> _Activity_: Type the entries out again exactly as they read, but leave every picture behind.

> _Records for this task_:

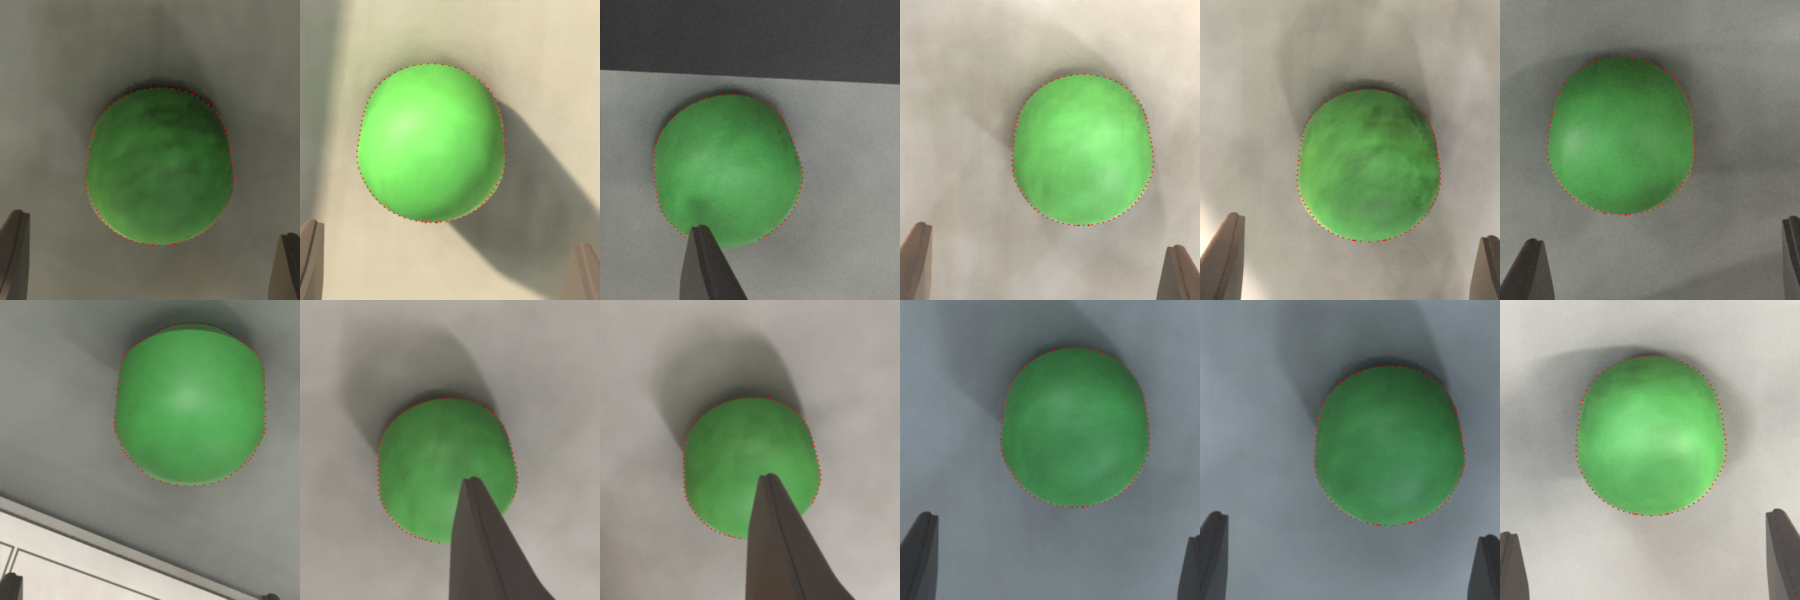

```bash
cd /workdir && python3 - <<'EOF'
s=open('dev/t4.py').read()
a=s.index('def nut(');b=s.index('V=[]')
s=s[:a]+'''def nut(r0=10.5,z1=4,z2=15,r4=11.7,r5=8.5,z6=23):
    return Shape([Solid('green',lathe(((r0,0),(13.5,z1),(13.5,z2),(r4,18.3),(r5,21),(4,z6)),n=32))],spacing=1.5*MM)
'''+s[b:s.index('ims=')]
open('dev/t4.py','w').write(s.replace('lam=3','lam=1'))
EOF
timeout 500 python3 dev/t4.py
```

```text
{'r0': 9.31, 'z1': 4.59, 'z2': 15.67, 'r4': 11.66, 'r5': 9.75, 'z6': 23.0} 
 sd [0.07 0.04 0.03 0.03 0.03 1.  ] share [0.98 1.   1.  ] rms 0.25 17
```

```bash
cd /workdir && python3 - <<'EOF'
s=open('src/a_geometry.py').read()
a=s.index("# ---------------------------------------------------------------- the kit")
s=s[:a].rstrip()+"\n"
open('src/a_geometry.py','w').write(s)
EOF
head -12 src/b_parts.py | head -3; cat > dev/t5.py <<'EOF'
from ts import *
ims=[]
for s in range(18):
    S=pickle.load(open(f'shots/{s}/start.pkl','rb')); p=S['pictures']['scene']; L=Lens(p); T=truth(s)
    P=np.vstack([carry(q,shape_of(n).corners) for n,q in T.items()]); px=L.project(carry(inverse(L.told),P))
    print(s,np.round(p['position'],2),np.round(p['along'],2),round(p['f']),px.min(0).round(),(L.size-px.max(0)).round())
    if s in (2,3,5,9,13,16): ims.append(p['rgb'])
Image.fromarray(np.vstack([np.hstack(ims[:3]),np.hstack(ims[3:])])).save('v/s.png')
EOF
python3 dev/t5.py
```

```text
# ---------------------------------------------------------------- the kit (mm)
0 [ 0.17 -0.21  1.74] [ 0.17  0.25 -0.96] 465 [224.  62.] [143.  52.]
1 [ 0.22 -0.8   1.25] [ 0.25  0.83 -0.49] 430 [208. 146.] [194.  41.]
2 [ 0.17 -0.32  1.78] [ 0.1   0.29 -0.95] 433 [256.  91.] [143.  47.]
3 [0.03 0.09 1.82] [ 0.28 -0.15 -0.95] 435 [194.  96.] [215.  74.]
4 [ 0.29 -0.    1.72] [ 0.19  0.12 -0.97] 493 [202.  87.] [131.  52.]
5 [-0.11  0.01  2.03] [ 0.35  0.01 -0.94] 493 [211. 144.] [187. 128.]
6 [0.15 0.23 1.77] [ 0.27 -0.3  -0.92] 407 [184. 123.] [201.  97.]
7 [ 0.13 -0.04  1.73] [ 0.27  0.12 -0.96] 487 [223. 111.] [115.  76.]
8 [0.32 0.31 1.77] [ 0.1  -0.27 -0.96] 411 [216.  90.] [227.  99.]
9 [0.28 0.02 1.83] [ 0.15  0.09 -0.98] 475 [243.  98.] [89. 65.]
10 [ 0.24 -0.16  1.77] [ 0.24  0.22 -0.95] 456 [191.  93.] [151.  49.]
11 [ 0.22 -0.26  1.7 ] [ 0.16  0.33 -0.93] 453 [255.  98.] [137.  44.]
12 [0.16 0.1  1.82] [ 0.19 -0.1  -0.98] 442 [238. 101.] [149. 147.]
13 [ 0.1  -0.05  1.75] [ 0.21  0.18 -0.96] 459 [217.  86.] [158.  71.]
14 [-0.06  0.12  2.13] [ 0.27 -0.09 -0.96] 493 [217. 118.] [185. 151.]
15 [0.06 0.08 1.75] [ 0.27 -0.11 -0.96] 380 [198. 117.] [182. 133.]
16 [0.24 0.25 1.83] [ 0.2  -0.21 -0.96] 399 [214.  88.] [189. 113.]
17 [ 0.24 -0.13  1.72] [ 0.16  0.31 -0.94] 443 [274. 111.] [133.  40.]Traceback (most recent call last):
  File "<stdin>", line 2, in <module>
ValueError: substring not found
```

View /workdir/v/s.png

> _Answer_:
```bash
cd /workdir && python3 - <<'EOF'
s=open('dev/t4.py').read()
a=s.index('def nut(');b=s.index('V=[]')
s=s[:a]+'''def nut(r0=10.5,z1=4,z2=15,r4=11.7,r5=8.5,z6=23):
    return Shape([Solid('green',lathe(((r0,0),(13.5,z1),(13.5,z2),(r4,18.3),(r5,21),(4,z6)),n=32))],spacing=1.5*MM)
'''+s[b:s.index('ims=')]
open('dev/t4.py','w').write(s.replace('lam=3','lam=1'))
EOF
timeout 500 python3 dev/t4.py
```

```text
{'r0': 9.31, 'z1': 4.59, 'z2': 15.67, 'r4': 11.66, 'r5': 9.75, 'z6': 23.0} 
 sd [0.07 0.04 0.03 0.03 0.03 1.  ] share [0.98 1.   1.  ] rms 0.25 17
```

```bash
cd /workdir && python3 - <<'EOF'
s=open('src/a_geometry.py').read()
a=s.index("# ---------------------------------------------------------------- the kit")
s=s[:a].rstrip()+"\n"
open('src/a_geometry.py','w').write(s)
EOF
head -12 src/b_parts.py | head -3; cat > dev/t5.py <<'EOF'
from ts import *
ims=[]
for s in range(18):
    S=pickle.load(open(f'shots/{s}/start.pkl','rb')); p=S['pictures']['scene']; L=Lens(p); T=truth(s)
    P=np.vstack([carry(q,shape_of(n).corners) for n,q in T.items()]); px=L.project(carry(inverse(L.told),P))
    print(s,np.round(p['position'],2),np.round(p['along'],2),round(p['f']),px.min(0).round(),(L.size-px.max(0)).round())
    if s in (2,3,5,9,13,16): ims.append(p['rgb'])
Image.fromarray(np.vstack([np.hstack(ims[:3]),np.hstack(ims[3:])])).save('v/s.png')
EOF
python3 dev/t5.py
```

```text
# ---------------------------------------------------------------- the kit (mm)
0 [ 0.17 -0.21  1.74] [ 0.17  0.25 -0.96] 465 [224.  62.] [143.  52.]
1 [ 0.22 -0.8   1.25] [ 0.25  0.83 -0.49] 430 [208. 146.] [194.  41.]
2 [ 0.17 -0.32  1.78] [ 0.1   0.29 -0.95] 433 [256.  91.] [143.  47.]
3 [0.03 0.09 1.82] [ 0.28 -0.15 -0.95] 435 [194.  96.] [215.  74.]
4 [ 0.29 -0.    1.72] [ 0.19  0.12 -0.97] 493 [202.  87.] [131.  52.]
5 [-0.11  0.01  2.03] [ 0.35  0.01 -0.94] 493 [211. 144.] [187. 128.]
6 [0.15 0.23 1.77] [ 0.27 -0.3  -0.92] 407 [184. 123.] [201.  97.]
7 [ 0.13 -0.04  1.73] [ 0.27  0.12 -0.96] 487 [223. 111.] [115.  76.]
8 [0.32 0.31 1.77] [ 0.1  -0.27 -0.96] 411 [216.  90.] [227.  99.]
9 [0.28 0.02 1.83] [ 0.15  0.09 -0.98] 475 [243.  98.] [89. 65.]
10 [ 0.24 -0.16  1.77] [ 0.24  0.22 -0.95] 456 [191.  93.] [151.  49.]
11 [ 0.22 -0.26  1.7 ] [ 0.16  0.33 -0.93] 453 [255.  98.] [137.  44.]
12 [0.16 0.1  1.82] [ 0.19 -0.1  -0.98] 442 [238. 101.] [149. 147.]
13 [ 0.1  -0.05  1.75] [ 0.21  0.18 -0.96] 459 [217.  86.] [158.  71.]
14 [-0.06  0.12  2.13] [ 0.27 -0.09 -0.96] 493 [217. 118.] [185. 151.]
15 [0.06 0.08 1.75] [ 0.27 -0.11 -0.96] 380 [198. 117.] [182. 133.]
16 [0.24 0.25 1.83] [ 0.2  -0.21 -0.96] 399 [214.  88.] [189. 113.]
17 [ 0.24 -0.13  1.72] [ 0.16  0.31 -0.94] 443 [274. 111.] [133.  40.]Traceback (most recent call last):
  File "<stdin>", line 2, in <module>
ValueError: substring not found
```

View /workdir/v/s.png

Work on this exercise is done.